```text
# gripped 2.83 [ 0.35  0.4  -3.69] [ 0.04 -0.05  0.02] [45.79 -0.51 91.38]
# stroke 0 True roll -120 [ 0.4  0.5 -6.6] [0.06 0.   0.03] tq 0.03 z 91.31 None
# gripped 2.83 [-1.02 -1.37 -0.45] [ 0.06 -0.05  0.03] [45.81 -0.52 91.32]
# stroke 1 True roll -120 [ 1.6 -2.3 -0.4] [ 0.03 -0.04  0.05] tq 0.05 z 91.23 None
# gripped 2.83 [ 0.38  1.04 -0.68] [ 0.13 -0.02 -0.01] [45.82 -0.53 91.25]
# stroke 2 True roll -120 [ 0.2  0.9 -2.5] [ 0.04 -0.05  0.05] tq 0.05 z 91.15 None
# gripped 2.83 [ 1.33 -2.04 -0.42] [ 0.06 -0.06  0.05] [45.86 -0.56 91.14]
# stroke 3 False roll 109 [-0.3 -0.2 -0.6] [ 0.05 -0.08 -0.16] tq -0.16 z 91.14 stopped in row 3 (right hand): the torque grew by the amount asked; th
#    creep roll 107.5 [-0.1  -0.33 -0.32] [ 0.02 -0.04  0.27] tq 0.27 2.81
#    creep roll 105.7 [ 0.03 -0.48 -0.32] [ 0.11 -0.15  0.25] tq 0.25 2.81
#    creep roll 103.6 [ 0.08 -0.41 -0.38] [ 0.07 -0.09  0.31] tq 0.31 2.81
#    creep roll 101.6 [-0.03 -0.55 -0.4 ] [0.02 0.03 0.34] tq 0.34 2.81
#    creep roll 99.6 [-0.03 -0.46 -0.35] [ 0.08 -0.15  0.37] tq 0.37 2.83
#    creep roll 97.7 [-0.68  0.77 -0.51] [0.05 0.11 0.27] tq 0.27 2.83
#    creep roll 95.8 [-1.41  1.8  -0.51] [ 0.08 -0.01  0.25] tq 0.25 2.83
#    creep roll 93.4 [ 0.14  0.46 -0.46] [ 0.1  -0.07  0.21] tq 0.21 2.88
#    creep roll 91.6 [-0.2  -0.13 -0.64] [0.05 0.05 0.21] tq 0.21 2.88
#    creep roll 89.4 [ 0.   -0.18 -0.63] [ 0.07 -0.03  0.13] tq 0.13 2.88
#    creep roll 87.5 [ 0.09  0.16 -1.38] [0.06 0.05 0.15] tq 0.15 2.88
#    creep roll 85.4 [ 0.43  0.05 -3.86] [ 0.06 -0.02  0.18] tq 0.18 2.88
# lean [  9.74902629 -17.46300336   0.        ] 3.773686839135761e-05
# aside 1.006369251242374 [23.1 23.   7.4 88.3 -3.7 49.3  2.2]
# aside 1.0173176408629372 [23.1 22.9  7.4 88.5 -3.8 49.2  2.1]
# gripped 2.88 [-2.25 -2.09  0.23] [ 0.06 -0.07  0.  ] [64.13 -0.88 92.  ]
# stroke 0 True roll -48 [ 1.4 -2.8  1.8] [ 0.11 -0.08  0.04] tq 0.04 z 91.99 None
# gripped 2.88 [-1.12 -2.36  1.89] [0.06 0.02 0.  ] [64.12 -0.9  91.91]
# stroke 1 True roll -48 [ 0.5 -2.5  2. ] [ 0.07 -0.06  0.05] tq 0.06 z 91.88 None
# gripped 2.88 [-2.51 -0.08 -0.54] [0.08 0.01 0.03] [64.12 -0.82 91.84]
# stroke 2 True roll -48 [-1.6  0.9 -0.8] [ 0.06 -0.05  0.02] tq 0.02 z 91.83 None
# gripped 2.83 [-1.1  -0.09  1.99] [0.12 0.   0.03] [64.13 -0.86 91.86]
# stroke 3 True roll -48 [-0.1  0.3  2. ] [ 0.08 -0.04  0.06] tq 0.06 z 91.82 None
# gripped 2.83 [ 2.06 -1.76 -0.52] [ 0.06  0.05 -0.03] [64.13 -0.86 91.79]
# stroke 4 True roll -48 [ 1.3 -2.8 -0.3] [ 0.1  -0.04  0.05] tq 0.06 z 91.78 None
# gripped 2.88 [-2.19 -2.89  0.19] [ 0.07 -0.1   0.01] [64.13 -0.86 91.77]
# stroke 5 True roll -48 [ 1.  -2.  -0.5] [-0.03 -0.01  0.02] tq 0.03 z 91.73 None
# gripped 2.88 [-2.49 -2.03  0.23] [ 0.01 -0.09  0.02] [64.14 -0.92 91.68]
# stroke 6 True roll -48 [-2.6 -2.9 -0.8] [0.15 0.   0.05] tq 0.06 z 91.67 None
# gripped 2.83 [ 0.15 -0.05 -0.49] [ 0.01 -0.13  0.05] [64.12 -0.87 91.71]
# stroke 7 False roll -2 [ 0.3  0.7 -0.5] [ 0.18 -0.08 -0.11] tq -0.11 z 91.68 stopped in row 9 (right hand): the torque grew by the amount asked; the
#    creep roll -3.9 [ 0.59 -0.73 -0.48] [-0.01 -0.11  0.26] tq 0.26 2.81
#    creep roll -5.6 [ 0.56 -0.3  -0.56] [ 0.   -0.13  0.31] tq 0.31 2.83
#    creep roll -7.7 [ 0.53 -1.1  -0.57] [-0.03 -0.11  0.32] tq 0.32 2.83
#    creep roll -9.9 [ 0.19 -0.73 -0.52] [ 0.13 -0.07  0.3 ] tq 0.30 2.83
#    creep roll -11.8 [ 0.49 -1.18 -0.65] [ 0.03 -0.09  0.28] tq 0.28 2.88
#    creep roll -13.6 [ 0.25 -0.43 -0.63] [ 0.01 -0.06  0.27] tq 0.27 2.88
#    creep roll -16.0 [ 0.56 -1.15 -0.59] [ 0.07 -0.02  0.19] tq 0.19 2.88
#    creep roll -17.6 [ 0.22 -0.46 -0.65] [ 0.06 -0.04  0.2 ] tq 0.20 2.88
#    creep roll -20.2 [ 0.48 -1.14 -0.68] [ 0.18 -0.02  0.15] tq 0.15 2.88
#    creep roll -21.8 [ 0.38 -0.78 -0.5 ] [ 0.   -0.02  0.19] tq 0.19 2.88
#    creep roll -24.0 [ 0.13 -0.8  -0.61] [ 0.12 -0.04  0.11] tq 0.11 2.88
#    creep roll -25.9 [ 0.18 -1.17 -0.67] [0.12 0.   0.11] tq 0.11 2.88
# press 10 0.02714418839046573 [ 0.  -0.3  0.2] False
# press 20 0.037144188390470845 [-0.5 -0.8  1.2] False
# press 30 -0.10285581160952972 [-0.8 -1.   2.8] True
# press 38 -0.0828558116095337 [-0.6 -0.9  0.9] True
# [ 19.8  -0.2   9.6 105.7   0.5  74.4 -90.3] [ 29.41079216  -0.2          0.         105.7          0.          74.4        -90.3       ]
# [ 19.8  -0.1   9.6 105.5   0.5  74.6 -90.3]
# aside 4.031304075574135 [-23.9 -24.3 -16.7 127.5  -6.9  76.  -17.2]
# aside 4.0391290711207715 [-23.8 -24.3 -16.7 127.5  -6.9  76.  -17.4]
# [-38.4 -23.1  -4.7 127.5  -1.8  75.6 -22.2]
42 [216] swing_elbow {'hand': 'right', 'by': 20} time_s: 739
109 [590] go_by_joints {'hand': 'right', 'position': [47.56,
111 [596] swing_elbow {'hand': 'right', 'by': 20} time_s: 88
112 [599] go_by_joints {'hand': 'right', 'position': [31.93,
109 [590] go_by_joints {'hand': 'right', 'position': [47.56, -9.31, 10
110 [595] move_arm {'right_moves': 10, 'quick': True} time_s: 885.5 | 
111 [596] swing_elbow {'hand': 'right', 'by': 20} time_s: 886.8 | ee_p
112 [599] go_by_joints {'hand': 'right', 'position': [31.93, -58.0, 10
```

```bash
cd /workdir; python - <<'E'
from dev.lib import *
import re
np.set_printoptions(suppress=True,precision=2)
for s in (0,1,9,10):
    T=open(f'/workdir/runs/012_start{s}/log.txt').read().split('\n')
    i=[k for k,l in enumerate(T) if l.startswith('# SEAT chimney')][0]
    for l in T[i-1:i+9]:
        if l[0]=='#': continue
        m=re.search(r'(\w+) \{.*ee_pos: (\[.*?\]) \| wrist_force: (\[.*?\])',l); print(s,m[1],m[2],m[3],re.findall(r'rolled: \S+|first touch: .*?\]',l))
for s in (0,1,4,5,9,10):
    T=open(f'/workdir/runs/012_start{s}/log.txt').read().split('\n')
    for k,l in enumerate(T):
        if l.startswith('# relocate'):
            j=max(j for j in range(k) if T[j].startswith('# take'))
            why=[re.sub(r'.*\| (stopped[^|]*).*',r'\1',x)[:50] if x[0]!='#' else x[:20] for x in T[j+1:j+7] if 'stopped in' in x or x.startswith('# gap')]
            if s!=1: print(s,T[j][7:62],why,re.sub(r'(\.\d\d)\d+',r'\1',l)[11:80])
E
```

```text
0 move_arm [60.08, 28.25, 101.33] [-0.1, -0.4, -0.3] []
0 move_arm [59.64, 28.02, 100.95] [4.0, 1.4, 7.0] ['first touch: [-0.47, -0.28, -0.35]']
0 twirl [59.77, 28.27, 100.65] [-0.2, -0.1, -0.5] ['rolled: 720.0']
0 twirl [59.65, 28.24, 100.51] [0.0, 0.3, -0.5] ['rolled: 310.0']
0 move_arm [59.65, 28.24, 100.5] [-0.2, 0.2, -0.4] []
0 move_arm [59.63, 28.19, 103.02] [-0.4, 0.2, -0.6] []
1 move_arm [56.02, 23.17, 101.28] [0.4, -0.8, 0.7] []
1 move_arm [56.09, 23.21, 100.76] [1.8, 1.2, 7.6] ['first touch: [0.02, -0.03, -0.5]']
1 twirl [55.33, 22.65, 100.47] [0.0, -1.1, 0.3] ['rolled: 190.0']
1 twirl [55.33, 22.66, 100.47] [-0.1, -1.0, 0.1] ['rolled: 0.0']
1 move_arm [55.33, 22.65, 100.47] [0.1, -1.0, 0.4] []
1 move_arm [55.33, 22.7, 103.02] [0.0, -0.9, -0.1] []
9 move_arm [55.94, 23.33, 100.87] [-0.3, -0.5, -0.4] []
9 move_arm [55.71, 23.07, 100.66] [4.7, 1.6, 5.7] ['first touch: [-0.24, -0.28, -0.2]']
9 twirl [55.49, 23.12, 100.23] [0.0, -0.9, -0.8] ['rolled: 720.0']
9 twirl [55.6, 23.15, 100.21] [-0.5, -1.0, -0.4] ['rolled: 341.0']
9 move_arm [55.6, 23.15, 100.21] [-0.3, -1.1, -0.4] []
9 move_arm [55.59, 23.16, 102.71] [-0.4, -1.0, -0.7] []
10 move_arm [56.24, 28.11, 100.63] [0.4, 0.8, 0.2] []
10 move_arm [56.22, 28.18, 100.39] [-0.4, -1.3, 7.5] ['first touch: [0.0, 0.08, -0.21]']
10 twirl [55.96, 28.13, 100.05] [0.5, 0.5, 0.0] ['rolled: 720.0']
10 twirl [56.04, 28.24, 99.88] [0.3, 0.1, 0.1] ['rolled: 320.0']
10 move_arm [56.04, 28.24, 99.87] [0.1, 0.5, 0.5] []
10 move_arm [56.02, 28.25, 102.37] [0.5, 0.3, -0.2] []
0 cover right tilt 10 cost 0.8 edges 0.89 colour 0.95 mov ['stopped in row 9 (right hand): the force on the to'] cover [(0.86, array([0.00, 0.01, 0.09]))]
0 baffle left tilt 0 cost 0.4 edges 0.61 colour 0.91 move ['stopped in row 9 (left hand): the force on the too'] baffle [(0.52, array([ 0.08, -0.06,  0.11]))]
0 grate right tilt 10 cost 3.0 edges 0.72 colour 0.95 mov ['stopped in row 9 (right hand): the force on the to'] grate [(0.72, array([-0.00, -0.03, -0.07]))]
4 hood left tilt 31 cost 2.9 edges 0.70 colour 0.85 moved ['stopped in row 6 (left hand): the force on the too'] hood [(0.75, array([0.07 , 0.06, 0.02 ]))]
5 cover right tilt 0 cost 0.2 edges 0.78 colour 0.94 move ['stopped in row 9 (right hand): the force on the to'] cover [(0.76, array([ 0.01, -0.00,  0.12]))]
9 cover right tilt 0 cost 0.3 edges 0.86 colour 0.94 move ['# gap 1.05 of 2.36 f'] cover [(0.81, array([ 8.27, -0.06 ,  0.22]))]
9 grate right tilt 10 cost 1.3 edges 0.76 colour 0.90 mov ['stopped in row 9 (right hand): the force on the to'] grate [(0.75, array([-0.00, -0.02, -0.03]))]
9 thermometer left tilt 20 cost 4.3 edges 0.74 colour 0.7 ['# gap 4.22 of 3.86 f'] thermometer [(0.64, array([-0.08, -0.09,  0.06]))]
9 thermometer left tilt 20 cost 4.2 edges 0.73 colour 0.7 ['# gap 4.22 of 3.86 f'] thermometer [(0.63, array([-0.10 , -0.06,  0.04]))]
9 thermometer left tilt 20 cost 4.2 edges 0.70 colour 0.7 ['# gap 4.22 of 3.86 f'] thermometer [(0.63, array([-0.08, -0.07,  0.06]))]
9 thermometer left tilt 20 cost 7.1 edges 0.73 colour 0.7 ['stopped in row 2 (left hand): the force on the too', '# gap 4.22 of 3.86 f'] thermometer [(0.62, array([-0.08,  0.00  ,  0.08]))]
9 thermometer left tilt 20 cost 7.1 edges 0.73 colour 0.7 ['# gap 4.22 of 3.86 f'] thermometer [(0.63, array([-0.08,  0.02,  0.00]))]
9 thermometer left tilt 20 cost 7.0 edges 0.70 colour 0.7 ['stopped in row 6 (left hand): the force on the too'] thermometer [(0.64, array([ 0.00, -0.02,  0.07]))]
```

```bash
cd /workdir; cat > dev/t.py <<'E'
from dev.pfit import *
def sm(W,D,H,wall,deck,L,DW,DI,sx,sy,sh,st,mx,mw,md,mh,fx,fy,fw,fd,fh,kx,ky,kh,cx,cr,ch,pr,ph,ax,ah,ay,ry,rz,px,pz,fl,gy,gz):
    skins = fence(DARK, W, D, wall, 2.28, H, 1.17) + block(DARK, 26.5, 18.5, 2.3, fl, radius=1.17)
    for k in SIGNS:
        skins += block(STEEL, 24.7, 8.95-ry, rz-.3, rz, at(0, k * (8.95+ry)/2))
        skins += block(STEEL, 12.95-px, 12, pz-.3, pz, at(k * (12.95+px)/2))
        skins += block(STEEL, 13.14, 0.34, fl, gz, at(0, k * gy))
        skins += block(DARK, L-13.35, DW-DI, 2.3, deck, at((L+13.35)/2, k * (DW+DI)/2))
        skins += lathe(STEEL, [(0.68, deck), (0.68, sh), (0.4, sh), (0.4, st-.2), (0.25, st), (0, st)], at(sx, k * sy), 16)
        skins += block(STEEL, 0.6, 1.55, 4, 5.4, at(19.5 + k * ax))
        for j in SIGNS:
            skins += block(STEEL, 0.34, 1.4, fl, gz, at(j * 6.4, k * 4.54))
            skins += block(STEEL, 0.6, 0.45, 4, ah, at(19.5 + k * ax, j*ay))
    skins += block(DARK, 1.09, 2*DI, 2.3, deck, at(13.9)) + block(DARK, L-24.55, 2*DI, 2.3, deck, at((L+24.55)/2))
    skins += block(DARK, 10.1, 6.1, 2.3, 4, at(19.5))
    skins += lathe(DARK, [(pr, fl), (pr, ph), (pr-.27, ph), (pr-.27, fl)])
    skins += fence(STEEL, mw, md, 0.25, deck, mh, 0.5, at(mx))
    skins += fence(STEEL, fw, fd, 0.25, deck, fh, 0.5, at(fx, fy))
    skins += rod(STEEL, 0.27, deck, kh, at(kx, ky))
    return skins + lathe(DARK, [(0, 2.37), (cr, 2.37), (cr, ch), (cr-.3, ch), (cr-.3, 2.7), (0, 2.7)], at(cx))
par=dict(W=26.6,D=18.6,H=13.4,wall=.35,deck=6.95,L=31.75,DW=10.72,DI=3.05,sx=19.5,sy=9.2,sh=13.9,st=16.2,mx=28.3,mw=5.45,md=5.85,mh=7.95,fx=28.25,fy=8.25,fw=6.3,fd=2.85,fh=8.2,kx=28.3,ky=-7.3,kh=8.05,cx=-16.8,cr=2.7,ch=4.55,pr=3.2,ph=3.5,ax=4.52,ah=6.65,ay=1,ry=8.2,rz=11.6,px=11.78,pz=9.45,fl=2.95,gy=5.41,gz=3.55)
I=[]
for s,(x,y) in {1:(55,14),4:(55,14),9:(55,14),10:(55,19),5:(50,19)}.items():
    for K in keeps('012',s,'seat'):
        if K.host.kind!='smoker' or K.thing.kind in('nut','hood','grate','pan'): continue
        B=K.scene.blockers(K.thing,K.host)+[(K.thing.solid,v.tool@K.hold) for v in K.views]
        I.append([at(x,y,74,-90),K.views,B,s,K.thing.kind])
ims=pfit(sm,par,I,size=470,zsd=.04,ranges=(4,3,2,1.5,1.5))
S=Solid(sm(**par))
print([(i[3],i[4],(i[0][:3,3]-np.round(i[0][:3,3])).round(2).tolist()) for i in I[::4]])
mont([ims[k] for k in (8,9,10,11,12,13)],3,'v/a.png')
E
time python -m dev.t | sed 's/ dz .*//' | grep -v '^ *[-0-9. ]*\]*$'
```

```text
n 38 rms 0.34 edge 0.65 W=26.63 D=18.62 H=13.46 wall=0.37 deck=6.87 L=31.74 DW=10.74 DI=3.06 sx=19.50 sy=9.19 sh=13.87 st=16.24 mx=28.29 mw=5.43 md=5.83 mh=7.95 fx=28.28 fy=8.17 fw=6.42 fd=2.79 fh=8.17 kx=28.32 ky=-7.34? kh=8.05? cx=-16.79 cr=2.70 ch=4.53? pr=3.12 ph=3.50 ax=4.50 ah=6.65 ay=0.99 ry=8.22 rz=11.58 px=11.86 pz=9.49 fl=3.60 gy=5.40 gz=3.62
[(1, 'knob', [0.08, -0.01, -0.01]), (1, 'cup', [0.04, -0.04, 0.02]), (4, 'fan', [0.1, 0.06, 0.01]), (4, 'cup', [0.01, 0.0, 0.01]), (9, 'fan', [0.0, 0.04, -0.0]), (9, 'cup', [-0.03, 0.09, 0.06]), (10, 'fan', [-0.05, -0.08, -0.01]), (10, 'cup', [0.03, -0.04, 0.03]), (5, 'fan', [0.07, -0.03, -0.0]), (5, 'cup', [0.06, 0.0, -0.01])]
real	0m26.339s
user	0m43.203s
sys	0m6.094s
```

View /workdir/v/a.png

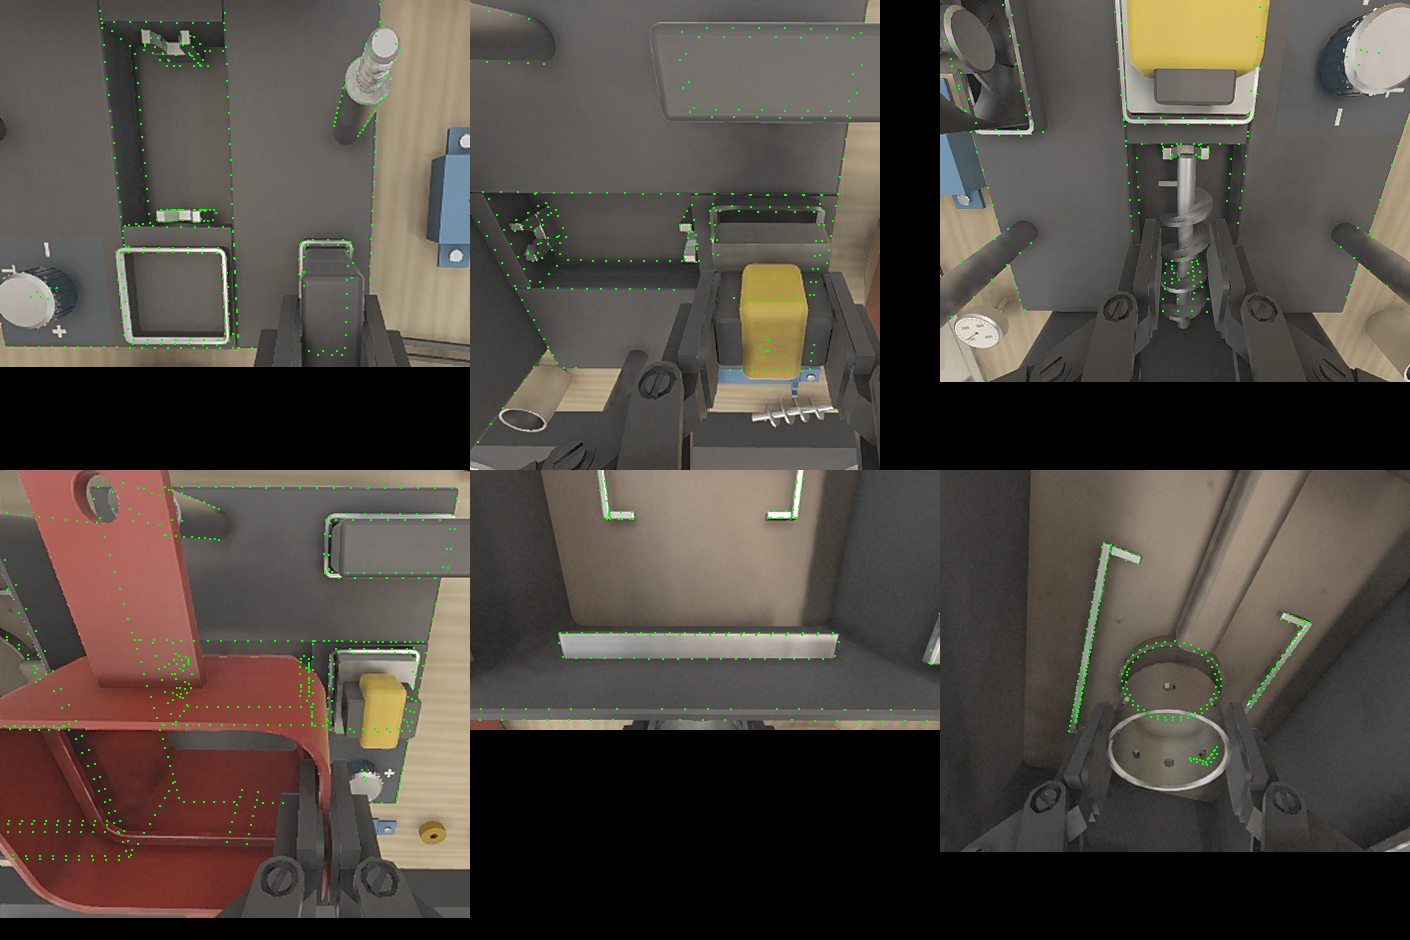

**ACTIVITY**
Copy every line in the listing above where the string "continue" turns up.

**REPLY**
        if l[0]=='#': continue
        if K.host.kind!='smoker' or K.thing.kind in('nut','hood','grate','pan'): continue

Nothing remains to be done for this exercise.